Barclays targets net zero carbon by 2050

5 min read
Americas, EMEA
Tessa Walsh

Barclays is targeting net zero carbon emissions by 2050 after pressure from shareholders and activists, and has committed to aligning its entire financing portfolio with the goals of the Paris Agreement.

The targets cover not only Barclays’ direct and indirect CO2 emissions, but also emissions that result from its financing activities, in order to meet Paris targets that aim to keep global warming to below two degrees.

Barclays is the biggest financier of fossil fuel in Europe, and seventh largest globally, and has provided more than £100bn to the fossil fuel industry since the Paris Agreement was signed in 2015, according to the Rainforest Alliance Network.

“Our new ambition to be net zero, and our commitment to aligning our financing portfolio across all sectors to the goals of the Paris Agreement, will mean we can play much more of a leading role in meeting the climate challenge and in financing energy transition,” said Barclays chairman Nigel Higgins.

The announcement was welcomed by shareholder group ShareAction, which said that the bank still has urgent work to do this year to curb its financing of fossil fuel companies in the short term. Investors including specialist asset manager Sarasin & Partners also commended Barclays board.

“The message is powerful and reaffirms that continuing to finance activities that undermine planet stability is not in anyone’s interests, and certainly not shareholders,” said Natasha Landell-Mills, head of stewardship at Sarasin & Partners.


TWO RESOLUTIONS

In an unusual move, Barclays’ board is putting the proposal to a formal vote by investors at Barclays' AGM on May 7, in addition to an earlier climate resolution that was coordinated by ShareAction and filed in January by 11 institutional investors and 130 individual investors.

That detailed and targeted resolution called for a phase-out of financing activities to the most carbon-intensive companies.

“A climate strategy cannot be considered complete without recognising that transition necessarily means phase-out when it comes to fossil fuels, particularly the highest carbon fuels where Barclays has significant exposure,” said Wolfgang Kuhn, director of finance sector strategies at ShareAction.

ShareAction is recommending that investors vote in favour of both resolutions to cement the bank’s climate commitment and insist on near-term ambition to deliver results.

Sarasin & Partners also said that shareholders should show their support by backing Barclays resolution and the shareholder initiated resolution at the AGM.

“Shareholders should underline their support for this by backing not just Barclays’ resolution, but also the shareholder-initiated resolution at their forthcoming AGM,” Landell-Mills said.


WHOLE PORTFOLIO VIEW

Barclays views its announcement as broader than ShareAction’s climate resolution as it looks across the bank’s entire portfolio, rather than just the energy and power sectors that the shareholder resolution targeted. It will also look at clients at a broader entity level, rather than just group level.

The bank will start with the energy and power sectors, however, as energy production and use is the biggest source of greenhouse gas emissions globally, and Barclays will also impose further restrictions on fossil fuel financing.

The work will require a huge amount of data that does not currently exist, and Barclays will build new, open source tools to map the greenhouse gas emissions of its portfolio to the goals of the Paris Agreement, based on the International Energy Agency’s sustainable development scenario.

It will allow Barclays to look at the carbon intensity and absolute carbon emissions of the activities that it finances, which will help it to price carbon and carbon emissions in different financial portfolios.

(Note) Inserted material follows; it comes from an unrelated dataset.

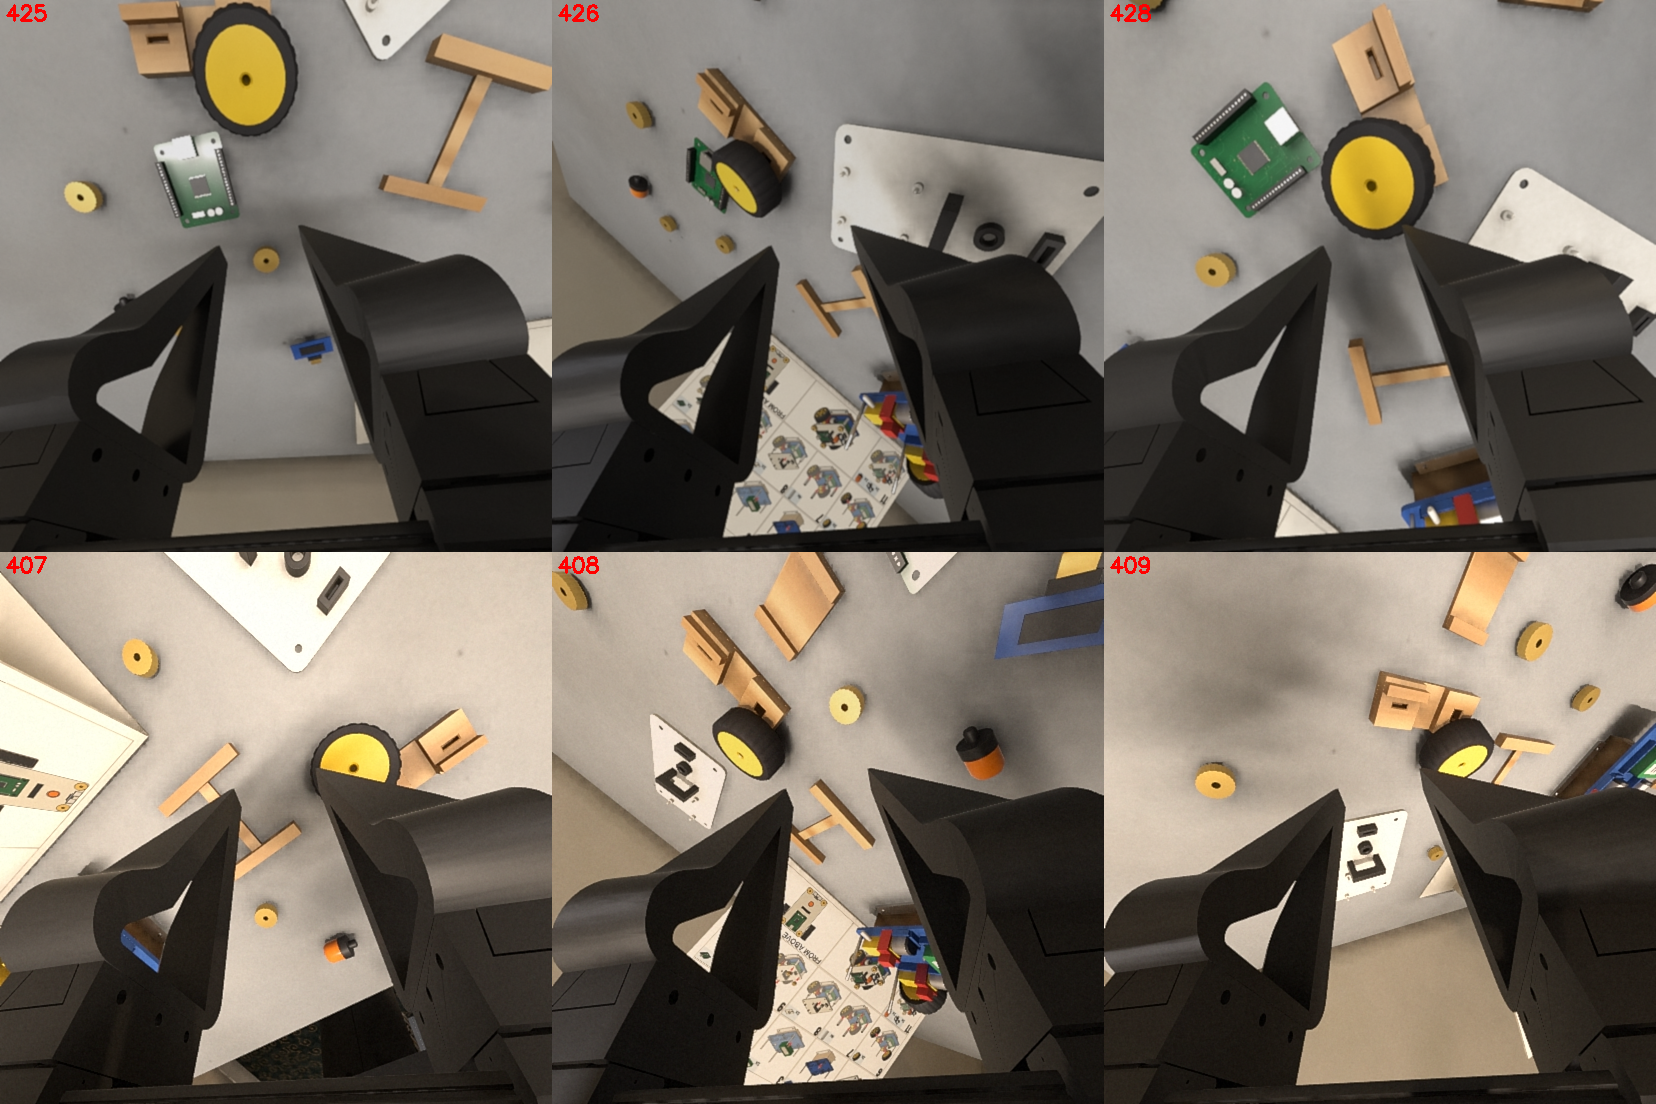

The bank will be able to extend this methodology beyond its lending activities to capital markets financing and will provide transparent targets to just progress and will report regularly from 2021.

“Ours is a clear and implementable strategy, and will be backed up with specific targets and regular reporting to ensure we implement it,” Higgins said.

Barclays is targeting at least £100bn of green financing by 2030 and will also invest £175m in the next five years in environmental innovation, through a new sustainable impact capital initiative.

Barclays, which signed the Principles for Responsible Banking in 2019, is the first big UK bank to target net zero emissions and also published its annual ESG report on March 30.

“What matters now is that the board sets robust nearer-term targets that leave no doubt about its determination to deliver net zero emissions by 2050,” Sarasin’s Landell-Mills said.